Резюме сердцеедки

Орлецкая Влада

Соня Багрицкая, молодая и привлекательная особа, успешный руководитель отдела в кадровом агентстве, готова на все, чтобы добиться взаимности любимого мужчины. Она следит за каждым его шагом, плетет хитроумные интриги, отваживает соперниц любыми, даже недозволенными средствами.

Но внезапно к ней приходит такая простая в своей очевидности мысль: а стоит ли предмет ее обожания таких усилий? Глубокое разочарование, страх перед одиночеством, угрызения совести подводят девушку к роковой черте…

1

— Послушайте, вы зачем перестроились в этот ряд?!

Водитель «Волги» неприязненно посмотрел на нее в зеркало заднего вида, на котором, отвлекая внимание, болталась из стороны в сторону какая-то мягкая игрушка. Кажется, это была свинка.

Форменное мещанство — вешать на лобовое стекло подобные штучки-дрючки. Для нее это было примерно то же самое, что фарфоровые слоники на покрытом ажурной салфеткой комоде времен нэпа. Соня вперила в водительский затылок, поросший редкими русыми волосами, взгляд, полный самой искренней ненависти. Ибо сейчас не было во вселенной другого человека, которого бы она ненавидела сильнее. Кроме, пожалуй, самой себя…

Господи! Если эта пробка немедленно не рассосется, она точно опоздает, и тогда все будет кончено. Соня усилием мысли попыталась заставить окружавшие их автомобили двигаться быстрее. Ее знакомая москвичка, бывая наездами в Новосибирске, говорила, что это не пробки, а так — затрудненное движение. Но для Сони ее слова были в данную минуту слабым утешением. Она снова, уже в десятый или даже в пятнадцатый раз нажала кнопку вызова на сотовом, который не выпускала из рук на протяжении всего пути. Казалось, что телефон раскалился добела и вот-вот взорвется прямо у нее в руках. Она тупо слушала музыку — есть теперь такая фишка, когда вместо скучных гудков звучит мелодия. Но слушать музыку в течение хотя бы полуминуты было не менее оскорбительно, чем гудки.
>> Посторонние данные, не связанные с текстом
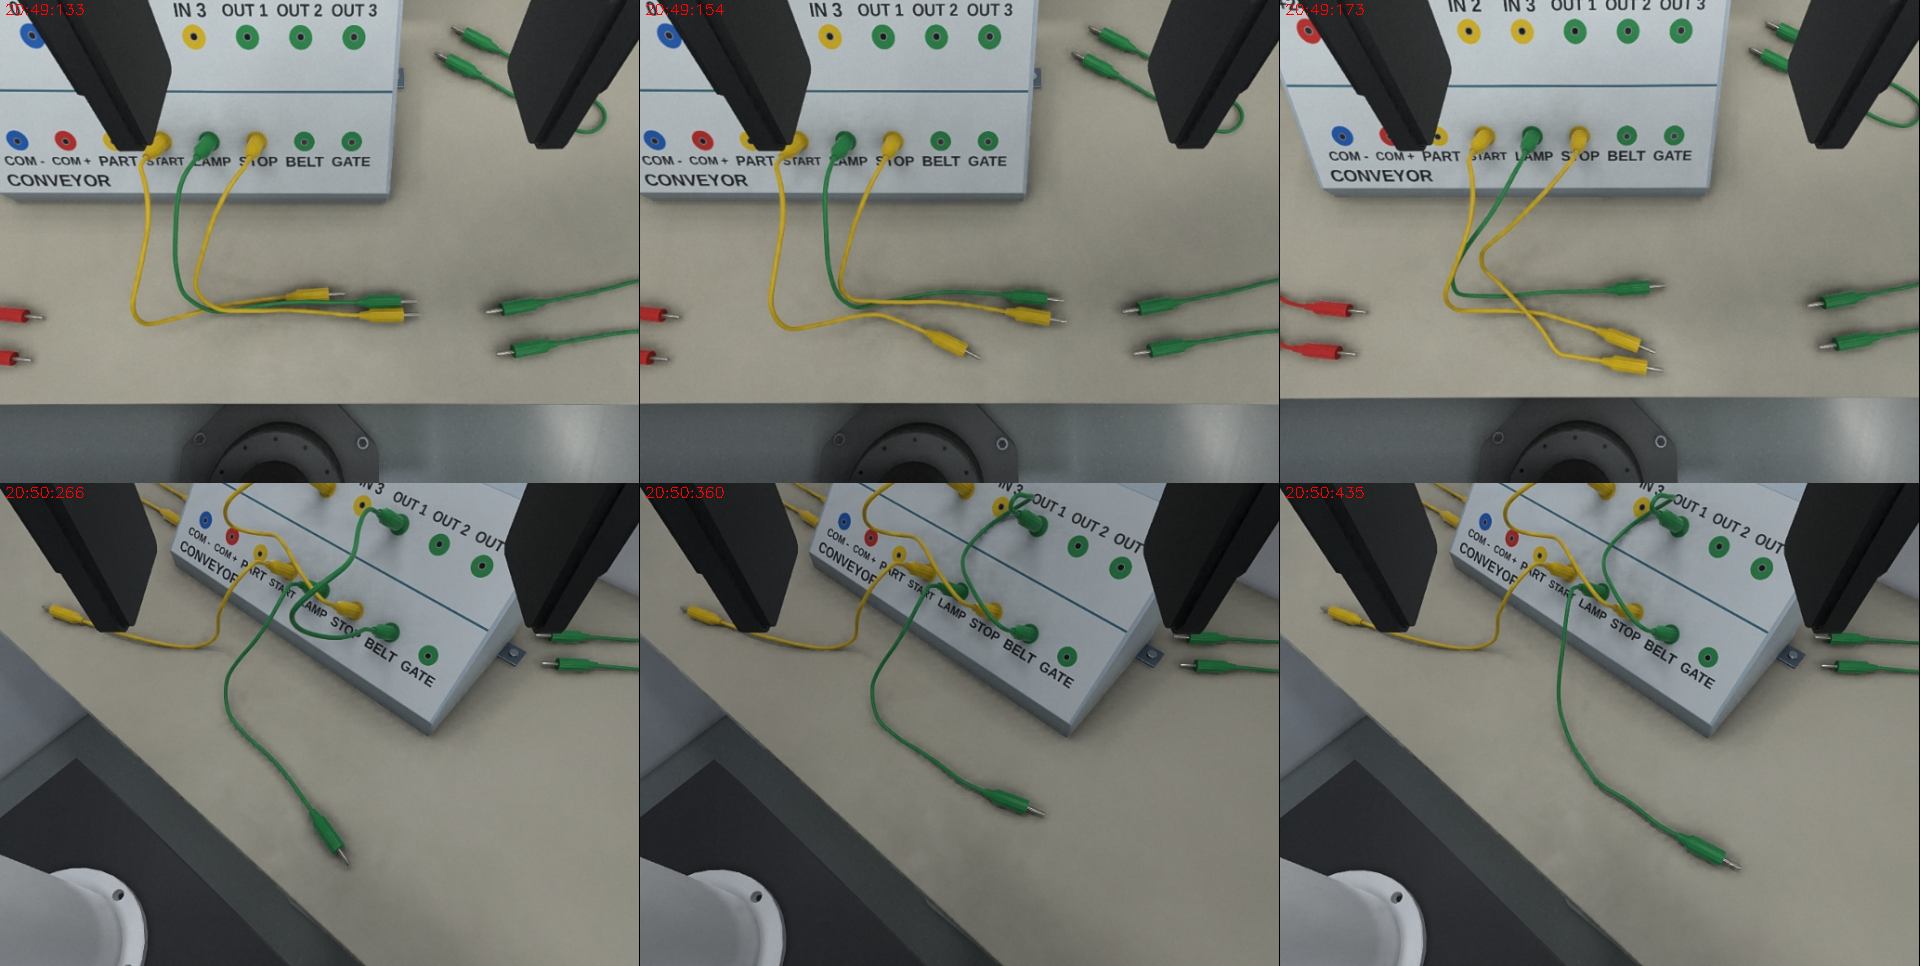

Андрей не хотел с ней разговаривать. В утешение себе она представила, что он уже сидит в купе, его багаж уложен под нижнюю полку, а мобильный, конечно же, на самом дне толстой дорожной сумки, оттого он и не слышит вызова. «Да нет же, — сказала она себе. — Кто кладет мобильный в такие сумки? Тем более на дно. Тем более мужчина…» Просто он не хочет с ней разговаривать. Вот и все…

2

Это началось полтора года назад, когда Соня в компании подруг отмечала свой день рождения. Она вдруг осознала, что ей тридцать один и что она больше так не может — отмечать дни рождения в компании подруг. Нет, ее девчонки — они, конечно, славные, веселые, но… Странно, еще в прошлом году, когда ей стукнуло тридцать, она могла бесшабашно отрываться по полной: отплясывала в ночном клубе, танцуя и флиртуя со всеми более или менее приличными мужиками, и не думала ни о чем. Ни о том, что ей тридцать, ни о том, что в принципе уже пора бы начать задумываться. Ибо есть над чем.

Все усугубилось в день рождения Маргариты, или Марго, как они называли ее в своей компании. Они не пошли ни в ресторан, ни в клуб, а просто собрались у именинницы дома. Этакий скромный девичник. Марго, правда, наготовила еды, но они мужественно старались держать себя в руках. Это было нелегко, так как все выглядело невероятно аппетитно. Судя по количеству еды, ее вполне могло бы хватить на небольшую свадьбу. А их всего-то было четверо. Вернее, пятеро, если считать Ритулину дочь Глафиру, девицу тринадцати лет, которая периодически выбегала из своей комнаты, хватала что-нибудь со стола и снова исчезала в своей «светелке» трепаться по телефону с какой-нибудь подружкой или играть на компьютере.

Свое имя Глафира ненавидела и потому страдала. Она считала, что из-за него у нее одни проблемы и неприятности.

— Мам, ну почему ты назвала меня Глафирой?! — трагически восклицала она.

— Скажи спасибо, что не Феклой, — отвечала дочери не слишком ласковая Марго.